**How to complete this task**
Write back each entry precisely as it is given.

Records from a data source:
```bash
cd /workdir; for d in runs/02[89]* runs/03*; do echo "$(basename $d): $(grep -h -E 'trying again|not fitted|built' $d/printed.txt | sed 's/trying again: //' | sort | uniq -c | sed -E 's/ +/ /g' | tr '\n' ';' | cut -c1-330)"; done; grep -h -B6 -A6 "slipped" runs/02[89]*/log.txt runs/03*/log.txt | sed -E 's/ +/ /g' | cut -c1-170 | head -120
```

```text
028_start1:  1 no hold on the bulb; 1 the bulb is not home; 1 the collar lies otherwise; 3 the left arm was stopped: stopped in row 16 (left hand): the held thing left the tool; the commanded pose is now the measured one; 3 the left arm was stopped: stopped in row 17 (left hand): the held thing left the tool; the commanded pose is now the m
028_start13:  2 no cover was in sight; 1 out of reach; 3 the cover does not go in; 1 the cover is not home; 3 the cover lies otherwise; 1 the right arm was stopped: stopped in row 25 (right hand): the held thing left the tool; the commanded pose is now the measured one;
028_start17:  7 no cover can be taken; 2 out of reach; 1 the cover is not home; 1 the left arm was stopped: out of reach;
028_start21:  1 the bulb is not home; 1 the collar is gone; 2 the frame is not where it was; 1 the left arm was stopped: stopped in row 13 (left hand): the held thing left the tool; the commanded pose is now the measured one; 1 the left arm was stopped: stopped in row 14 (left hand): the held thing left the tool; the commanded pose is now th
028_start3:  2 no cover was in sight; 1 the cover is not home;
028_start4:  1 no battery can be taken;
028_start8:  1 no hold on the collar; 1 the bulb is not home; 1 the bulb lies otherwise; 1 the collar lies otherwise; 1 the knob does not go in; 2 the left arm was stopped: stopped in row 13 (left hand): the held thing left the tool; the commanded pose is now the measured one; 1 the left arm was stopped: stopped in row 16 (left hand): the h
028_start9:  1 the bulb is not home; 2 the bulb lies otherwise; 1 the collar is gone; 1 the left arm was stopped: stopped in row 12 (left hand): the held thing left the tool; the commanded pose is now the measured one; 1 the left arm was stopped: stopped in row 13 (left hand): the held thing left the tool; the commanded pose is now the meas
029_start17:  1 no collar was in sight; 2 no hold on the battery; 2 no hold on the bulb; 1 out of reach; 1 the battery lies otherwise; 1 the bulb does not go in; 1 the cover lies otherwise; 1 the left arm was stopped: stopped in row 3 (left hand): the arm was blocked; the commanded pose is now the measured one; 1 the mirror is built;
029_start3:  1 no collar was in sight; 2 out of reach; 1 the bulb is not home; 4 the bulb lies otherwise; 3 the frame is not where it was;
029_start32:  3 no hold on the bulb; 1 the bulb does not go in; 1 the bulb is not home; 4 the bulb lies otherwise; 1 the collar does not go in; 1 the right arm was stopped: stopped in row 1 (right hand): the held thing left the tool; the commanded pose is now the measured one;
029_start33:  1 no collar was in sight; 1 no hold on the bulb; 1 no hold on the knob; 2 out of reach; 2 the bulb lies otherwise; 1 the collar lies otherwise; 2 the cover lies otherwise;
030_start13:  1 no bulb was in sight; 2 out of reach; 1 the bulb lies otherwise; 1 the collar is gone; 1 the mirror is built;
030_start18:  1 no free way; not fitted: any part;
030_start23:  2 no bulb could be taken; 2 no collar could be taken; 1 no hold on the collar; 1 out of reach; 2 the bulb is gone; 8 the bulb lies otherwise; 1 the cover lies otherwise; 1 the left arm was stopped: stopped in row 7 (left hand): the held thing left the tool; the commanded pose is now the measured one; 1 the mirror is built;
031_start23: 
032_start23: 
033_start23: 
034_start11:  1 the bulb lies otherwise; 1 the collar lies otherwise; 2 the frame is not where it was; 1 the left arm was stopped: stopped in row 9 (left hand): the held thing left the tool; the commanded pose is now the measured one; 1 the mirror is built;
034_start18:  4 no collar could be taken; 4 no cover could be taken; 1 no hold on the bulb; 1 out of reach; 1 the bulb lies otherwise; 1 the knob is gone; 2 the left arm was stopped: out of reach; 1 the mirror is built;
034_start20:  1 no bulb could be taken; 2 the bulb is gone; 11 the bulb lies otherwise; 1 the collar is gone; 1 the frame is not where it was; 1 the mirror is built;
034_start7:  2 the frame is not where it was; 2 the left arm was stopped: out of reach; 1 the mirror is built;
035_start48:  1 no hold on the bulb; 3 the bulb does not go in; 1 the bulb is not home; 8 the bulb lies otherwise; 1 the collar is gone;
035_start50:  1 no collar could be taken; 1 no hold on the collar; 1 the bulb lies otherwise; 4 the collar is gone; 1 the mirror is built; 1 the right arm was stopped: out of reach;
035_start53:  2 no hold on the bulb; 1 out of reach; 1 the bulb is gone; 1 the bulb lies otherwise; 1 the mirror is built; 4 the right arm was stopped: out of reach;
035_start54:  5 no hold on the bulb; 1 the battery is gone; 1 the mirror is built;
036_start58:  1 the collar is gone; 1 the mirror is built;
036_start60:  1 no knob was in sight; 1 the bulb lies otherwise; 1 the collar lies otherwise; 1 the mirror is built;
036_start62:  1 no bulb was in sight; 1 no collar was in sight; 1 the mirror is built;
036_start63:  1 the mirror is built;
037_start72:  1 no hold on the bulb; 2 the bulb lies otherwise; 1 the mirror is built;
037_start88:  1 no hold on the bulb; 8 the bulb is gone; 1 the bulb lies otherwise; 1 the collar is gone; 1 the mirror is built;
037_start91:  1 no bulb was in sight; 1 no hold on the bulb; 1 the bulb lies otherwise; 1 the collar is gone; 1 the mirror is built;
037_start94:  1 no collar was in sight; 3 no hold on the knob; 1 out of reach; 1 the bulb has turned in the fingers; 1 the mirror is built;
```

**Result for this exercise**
```bash
cd /workdir; for d in runs/02[89]* runs/03*; do echo "$(basename $d): $(grep -h -E 'trying again|not fitted|built' $d/printed.txt | sed 's/trying again: //' | sort | uniq -c | sed -E 's/ +/ /g' | tr '\n' ';' | cut -c1-330)"; done; grep -h -B6 -A6 "slipped" runs/02[89]*/log.txt runs/03*/log.txt | sed -E 's/ +/ /g' | cut -c1-170 | head -120
```

```text
028_start1:  1 no hold on the bulb; 1 the bulb is not home; 1 the collar lies otherwise; 3 the left arm was stopped: stopped in row 16 (left hand): the held thing left the tool; the commanded pose is now the measured one; 3 the left arm was stopped: stopped in row 17 (left hand): the held thing left the tool; the commanded pose is now the m
028_start13:  2 no cover was in sight; 1 out of reach; 3 the cover does not go in; 1 the cover is not home; 3 the cover lies otherwise; 1 the right arm was stopped: stopped in row 25 (right hand): the held thing left the tool; the commanded pose is now the measured one;
028_start17:  7 no cover can be taken; 2 out of reach; 1 the cover is not home; 1 the left arm was stopped: out of reach;
028_start21:  1 the bulb is not home; 1 the collar is gone; 2 the frame is not where it was; 1 the left arm was stopped: stopped in row 13 (left hand): the held thing left the tool; the commanded pose is now the measured one; 1 the left arm was stopped: stopped in row 14 (left hand): the held thing left the tool; the commanded pose is now th
028_start3:  2 no cover was in sight; 1 the cover is not home;
028_start4:  1 no battery can be taken;
028_start8:  1 no hold on the collar; 1 the bulb is not home; 1 the bulb lies otherwise; 1 the collar lies otherwise; 1 the knob does not go in; 2 the left arm was stopped: stopped in row 13 (left hand): the held thing left the tool; the commanded pose is now the measured one; 1 the left arm was stopped: stopped in row 16 (left hand): the h
028_start9:  1 the bulb is not home; 2 the bulb lies otherwise; 1 the collar is gone; 1 the left arm was stopped: stopped in row 12 (left hand): the held thing left the tool; the commanded pose is now the measured one; 1 the left arm was stopped: stopped in row 13 (left hand): the held thing left the tool; the commanded pose is now the meas
029_start17:  1 no collar was in sight; 2 no hold on the battery; 2 no hold on the bulb; 1 out of reach; 1 the battery lies otherwise; 1 the bulb does not go in; 1 the cover lies otherwise; 1 the left arm was stopped: stopped in row 3 (left hand): the arm was blocked; the commanded pose is now the measured one; 1 the mirror is built;
029_start3:  1 no collar was in sight; 2 out of reach; 1 the bulb is not home; 4 the bulb lies otherwise; 3 the frame is not where it was;
029_start32:  3 no hold on the bulb; 1 the bulb does not go in; 1 the bulb is not home; 4 the bulb lies otherwise; 1 the collar does not go in; 1 the right arm was stopped: stopped in row 1 (right hand): the held thing left the tool; the commanded pose is now the measured one;
029_start33:  1 no collar was in sight; 1 no hold on the bulb; 1 no hold on the knob; 2 out of reach; 2 the bulb lies otherwise; 1 the collar lies otherwise; 2 the cover lies otherwise;
030_start13:  1 no bulb was in sight; 2 out of reach; 1 the bulb lies otherwise; 1 the collar is gone; 1 the mirror is built;
030_start18:  1 no free way; not fitted: any part;
030_start23:  2 no bulb could be taken; 2 no collar could be taken; 1 no hold on the collar; 1 out of reach; 2 the bulb is gone; 8 the bulb lies otherwise; 1 the cover lies otherwise; 1 the left arm was stopped: stopped in row 7 (left hand): the held thing left the tool; the commanded pose is now the measured one; 1 the mirror is built;
031_start23: 
032_start23: 
033_start23: 
034_start11:  1 the bulb lies otherwise; 1 the collar lies otherwise; 2 the frame is not where it was; 1 the left arm was stopped: stopped in row 9 (left hand): the held thing left the tool; the commanded pose is now the measured one; 1 the mirror is built;
034_start18:  4 no collar could be taken; 4 no cover could be taken; 1 no hold on the bulb; 1 out of reach; 1 the bulb lies otherwise; 1 the knob is gone; 2 the left arm was stopped: out of reach; 1 the mirror is built;
034_start20:  1 no bulb could be taken; 2 the bulb is gone; 11 the bulb lies otherwise; 1 the collar is gone; 1 the frame is not where it was; 1 the mirror is built;
034_start7:  2 the frame is not where it was; 2 the left arm was stopped: out of reach; 1 the mirror is built;
035_start48:  1 no hold on the bulb; 3 the bulb does not go in; 1 the bulb is not home; 8 the bulb lies otherwise; 1 the collar is gone;
035_start50:  1 no collar could be taken; 1 no hold on the collar; 1 the bulb lies otherwise; 4 the collar is gone; 1 the mirror is built; 1 the right arm was stopped: out of reach;
035_start53:  2 no hold on the bulb; 1 out of reach; 1 the bulb is gone; 1 the bulb lies otherwise; 1 the mirror is built; 4 the right arm was stopped: out of reach;
035_start54:  5 no hold on the bulb; 1 the battery is gone; 1 the mirror is built;
036_start58:  1 the collar is gone; 1 the mirror is built;
036_start60:  1 no knob was in sight; 1 the bulb lies otherwise; 1 the collar lies otherwise; 1 the mirror is built;
036_start62:  1 no bulb was in sight; 1 no collar was in sight; 1 the mirror is built;
036_start63:  1 the mirror is built;
037_start72:  1 no hold on the bulb; 2 the bulb lies otherwise; 1 the mirror is built;
037_start88:  1 no hold on the bulb; 8 the bulb is gone; 1 the bulb lies otherwise; 1 the collar is gone; 1 the mirror is built;
037_start91:  1 no bulb was in sight; 1 no hold on the bulb; 1 the bulb lies otherwise; 1 the collar is gone; 1 the mirror is built;
037_start94:  1 no collar was in sight; 3 no hold on the knob; 1 out of reach; 1 the bulb has turned in the fingers; 1 the mirror is built;
```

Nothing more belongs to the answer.